When a traveler visits a destination they want to understand the local traditions & feel like they are getting a true insider experience.

David Patron

Authenticity in products and experiences will be quick to discern and it will be hard to fool everyone all the time – don’t make the mistake of trying to pass off dramatic representations of local culture to your clients just for show. They’ll share their experiences with the world in an instant. In fact, make their constant social sharing work to your advantage: digitally enable your content so that satisfied clients share their successful local living experiences on social media, and ensure your brand is associated with real authenticity by third parties. Use their UGC together with your own staff endorsements, your blog, and your Instagram account, to promote your brand accordingly. You might even consider tagging your local partners – everyone’s connected these days.

Focus on consumer emotion and curiosity (in product and marketing) to resonate with your market. You can certainly make better use of your social media profiles to project the authenticity of your brand and use blogging as a tool to inform readers as potential clients about what they can expect to experience with your brand. If connections are what travellers want, your engagement with them needs to start and continue here after travel, to sustain the relationship you’ve established. Your own clients will leverage the power of Instagram in your favour.

It might start off feeling gimmicky, but once your palms start turning read and throbbing from Djembe drumming and you see how the locals you’re jamming with are equally transported away in the moment, you understand you’re part of something real.

 

Music and cuisine are usually the easiest places to start as these are distinctive cultural identifiers.

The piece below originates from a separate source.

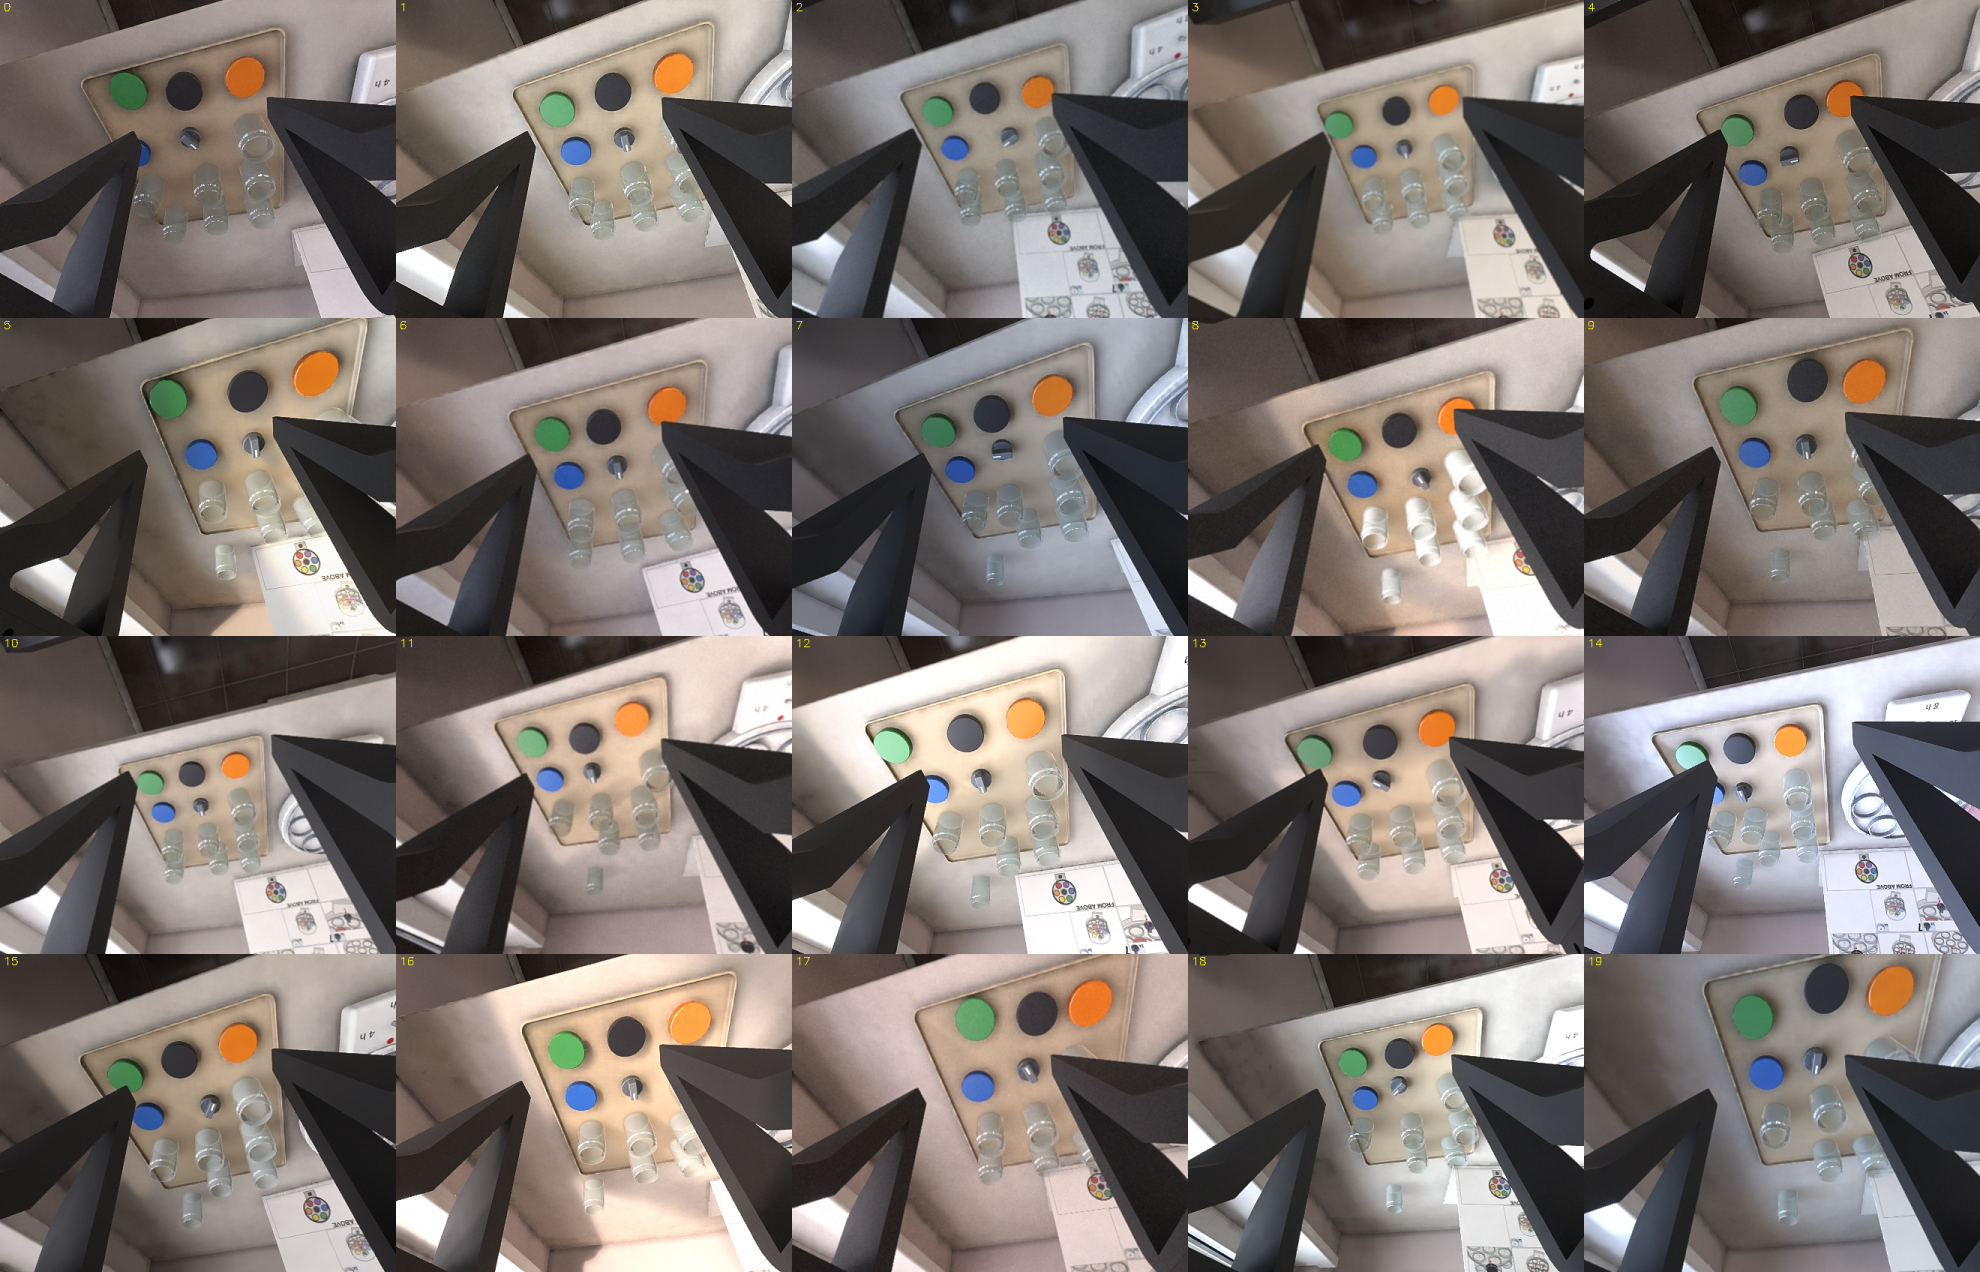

There are few more powerful ways to engage with a culture than breaking bread with local people – the type of food they eat, how it is sourced and prepared, when and where they eat and the etiquette that accompany a meal.

 

For a traveller to get that involved, to show that amount of personal interest, proves to locals that they’re dealing with mindful individuals rather than sheep-like tourists. It challenges any negative national stereotypes from both ends and makes locals more open to the idea of hosting travellers and showing off their lifestyle.

One of my most favourite pursuits (accidental usually) on my travels has always been getting lost. Finding my way eventually, I’d encounter some interesting twists and surprising turns that would teach me things about the place I’d never otherwise have learnt.

My idea of fun never included hanging out with folks exactly like myself – it was always far more interesting chatting with locals, seeing their town, neighbourhood or city through their eyes. It strips you of your preconceived bias and arrogance and makes you vulnerable to the unknown. It endears you to foreign folks and opens your mind to unimagined possibilities. But it also shows us how alike we all are beneath the skin. That’s why I love this local living tourism trend and I totally get why it’s taken off in the way it has. It helps that it supports sustainability in tourism and it’s awesome how it promises to serve both traveller and host in equal measure.